Питер был общителен со всеми, хотя мать казалась чересчур церемонной, Джордж невыносимо скучен, а Аллисон выглядела безмолвной куклой. Они с Пакстон никогда не говорили, но она несколько раз призналась Джорджу, что не понимает ее. Про себя она считала Пакстон грубой и упрямой. Аллисон весь вечер рассказывала Джорджу, какие занавески она заказала себе в спальню. Питер попытался было рассказать, чем он занимается на Миссисипи, но никто не проявил к этому никакого интереса, и мать решила переменить тему разговора. Питер решил, что Беатрис разочарована тем, чем он занимается, и таким образом помогла ему выйти из затруднения. Но потом понял, что им просто не интересно все, О чем он с таким жаром распространялся. Он вдруг увидел воочию, насколько сложно общаться с родными Пакстон. От них веяло холодом и тоской, как будто их мнения сохранились неизменными со времен средневековья.

Он переключился па разговор о путешествии родителей по Европе, что казалось вполне нейтральной темой. Матери Пакстон показалось любопытным, что люди отдыхают на юге Франции, и как можно более вежливо она поинтересовалась, чем занимается его отец. Питер был удивлен, что Пакстон не сказала ей этого.

— Он… ну… он работает для газеты в Сан-Франциско. — Он посчитал нескромным сообщать, что отец владеет газетой.

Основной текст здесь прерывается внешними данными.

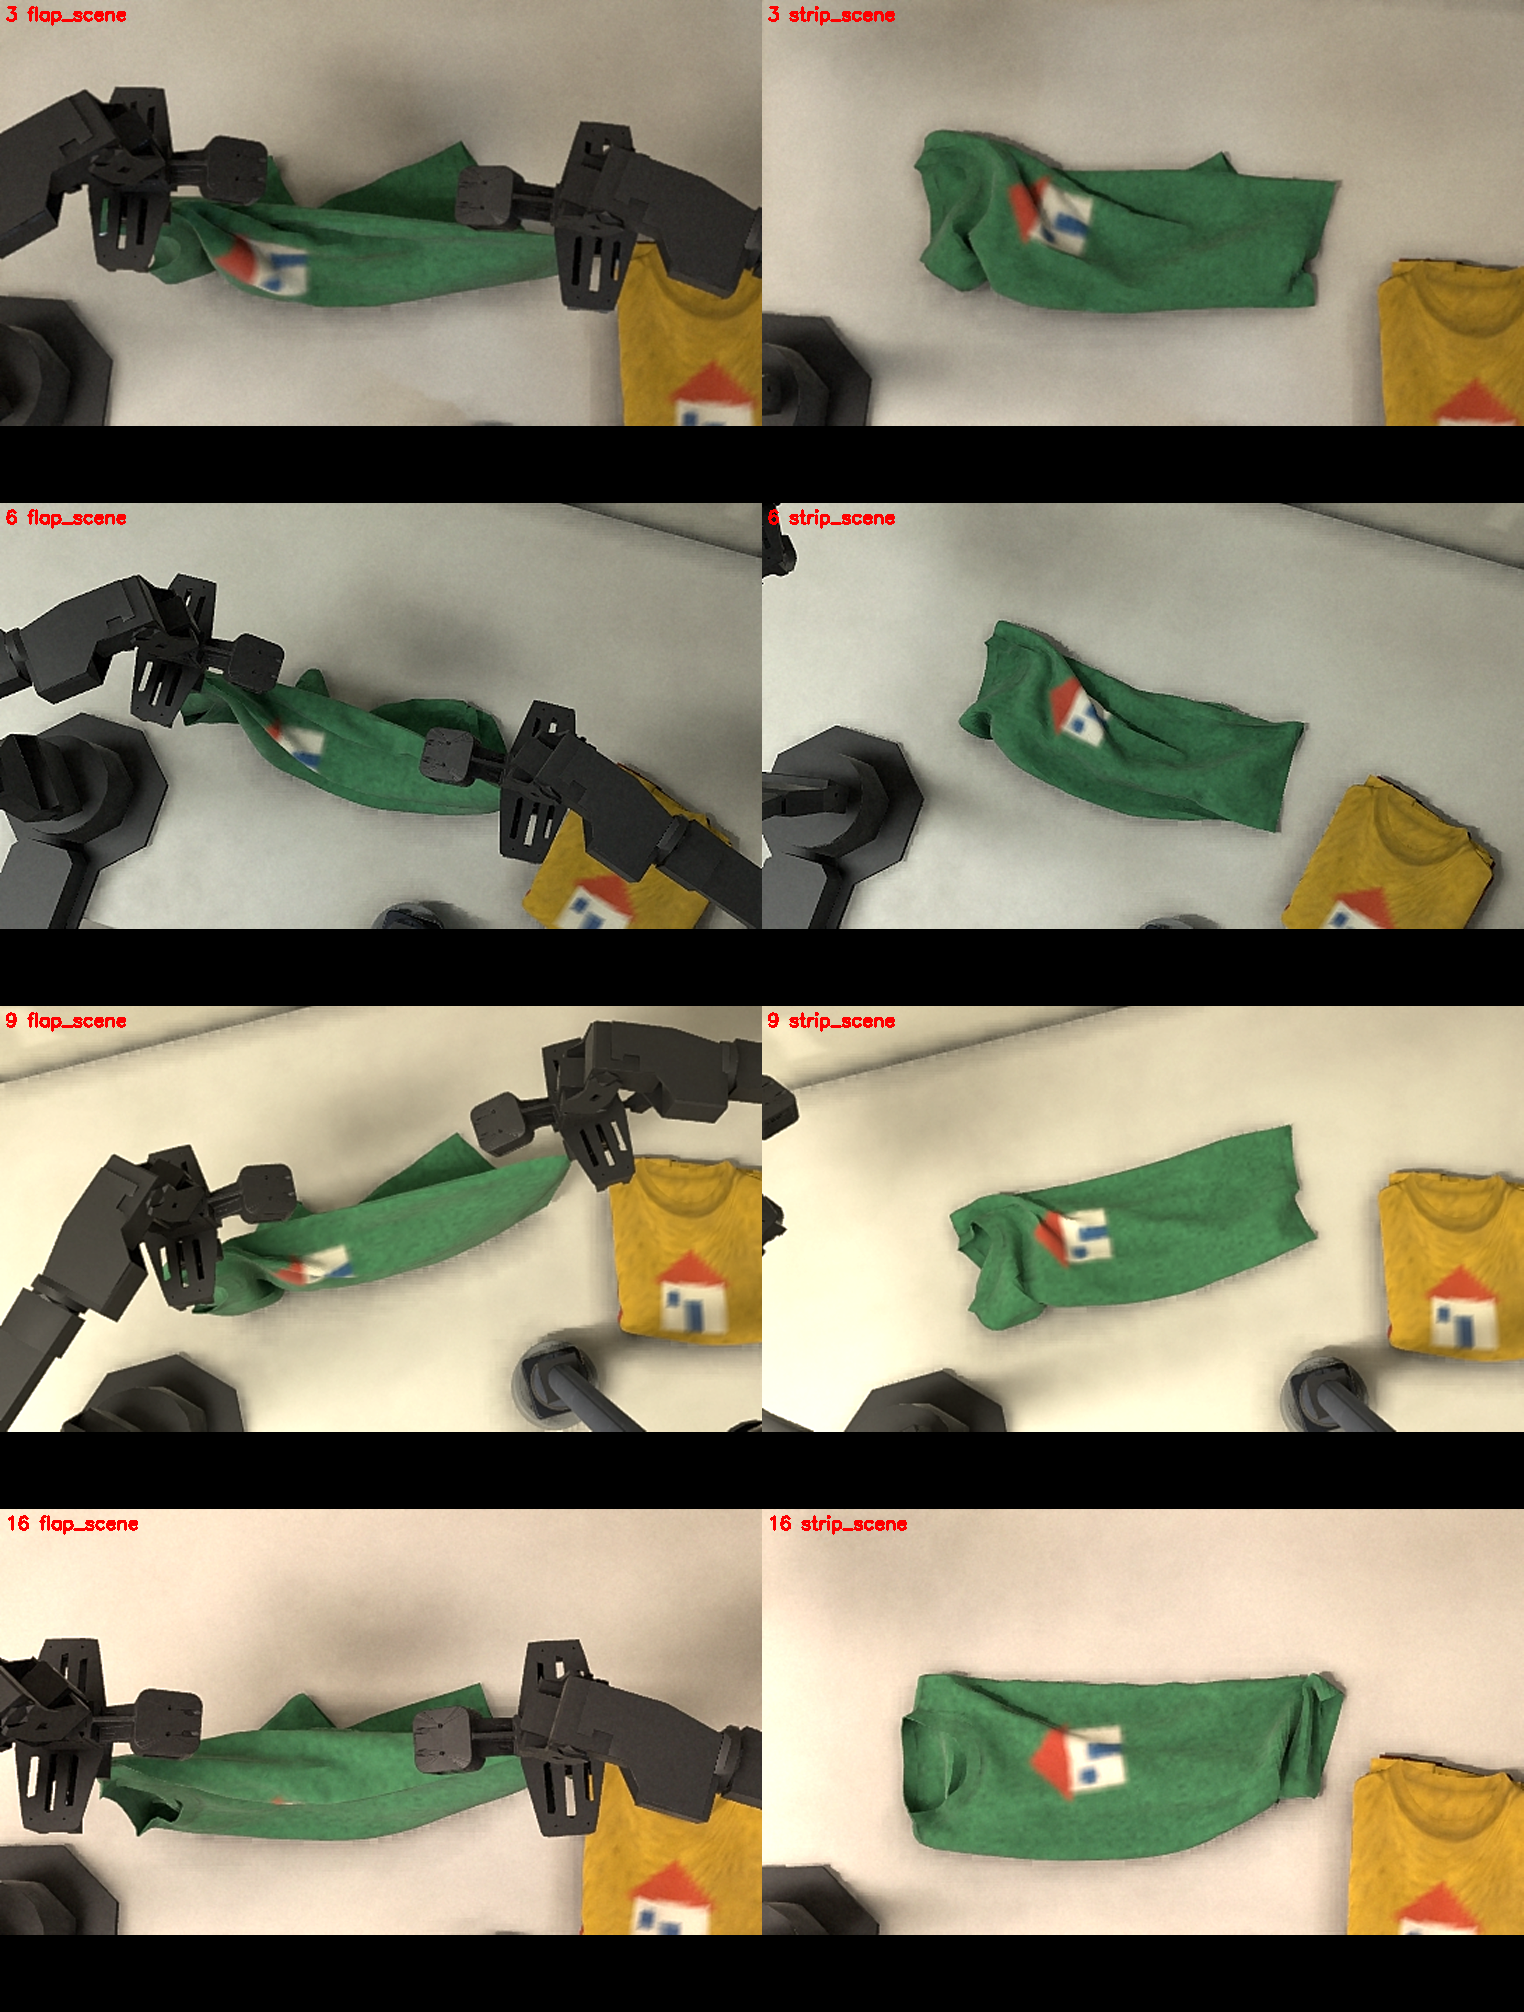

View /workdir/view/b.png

— Как замечательно, — произнесла Беатрис Эндрюз с разочарованными нотками в голосе. — А ты, значит, собираешься стать юристом. — Он кивнул, лишенный дара речи от ее ледяной интонации. Беатрис оказалась в точности такой, как ее описала Пакстон, даже больше того… От ней веяло ледяным холодом. — Отец Пакстон был адвокатом. Ее брат, — и она указала глазами на Джорджа, — врач. — Врач была единственная профессия, которая, по ее мнению, чего-то стоила.

— Это прекрасно, — ответил Питер, чувствуя, как деревенеет его язык, и желая знать, долго ли ему еще придется разговаривать с ними, и как Пакстон удается жить в этом доме?!

Ничего удивительного в том, что она стала такой грустной, когда вошла в дом. Пакстон была так не похожа на них всех. — Аллисон, а чем вы занимаетесь?

— Я… а почему… Ax… — Аллисон даже вздрогнула от неожиданного вопроса, обращенного прямо к ней, и совершенно растерялась, не зная, что же ответить. Что с тех пор, как окончила школу, искала себе подходящего кандидата в мужья? — Я… я увлекаюсь работой в саду…

— Аллисон оказывает большую помощь нам в Юниор-лиге, не так ли, дорогая? — пришла ей на помощь миссис Эндрюз.

После чего обратилась к Питеру:

— Ее прапрадядя был генерал Ли. Тот самый генерал Ли. Я уверена, вы знаете, кто это такой?

— Да, конечно. — Питер чувствовал, что сейчас не выдержит и с криком выбежит из комнаты. В его жизни не было более длинного обеда с таким молчанием за обеденным столом, неловкими попытками поддержать беседу, и только ободрительные подмигивания и похлопывания по спине Квинни и взгляды Пакстон помогли ему вынести эту муку. Казалось, прошла вечность до того, как они вернулись к нему в отель и он сорвал с себя галстук и с рычанием рухнул на кровать. Все было ясно, и вряд ли стоило делиться впечатлением от вечера. Они решили съездить куда-нибудь немного потанцевать.

— Боже мой, малыш, как ты терпишь? Это самые тяжелые и зашоренные люди, которых я когда-нибудь встречал. Я знаю, мне не стоит так говорить о твоей семье, но мне казалось, я не доживу до конца обеда.

— Они на самом деле невыносимы. Я не знаю, о чем с ними разговаривать. Я все время чувствую себя чужой. — Пакстон приблизилась к нему.

— Так оно и есть. Трудно представить себе, что ты их родственница. Твой брат — самый занудный из знакомых мне мужчин, его подруга — самая пресная и закомплексованная особа, с которой я когда-либо общался, но твоя мать — это просто какой-то айсберг.

Пакстон радостно улыбнулась, благодарная ему за поддержку. Она нашла у него оправдание своим поступкам и поняла, что у нее теперь в этом мире есть еще один родной человек, кроме Квинни.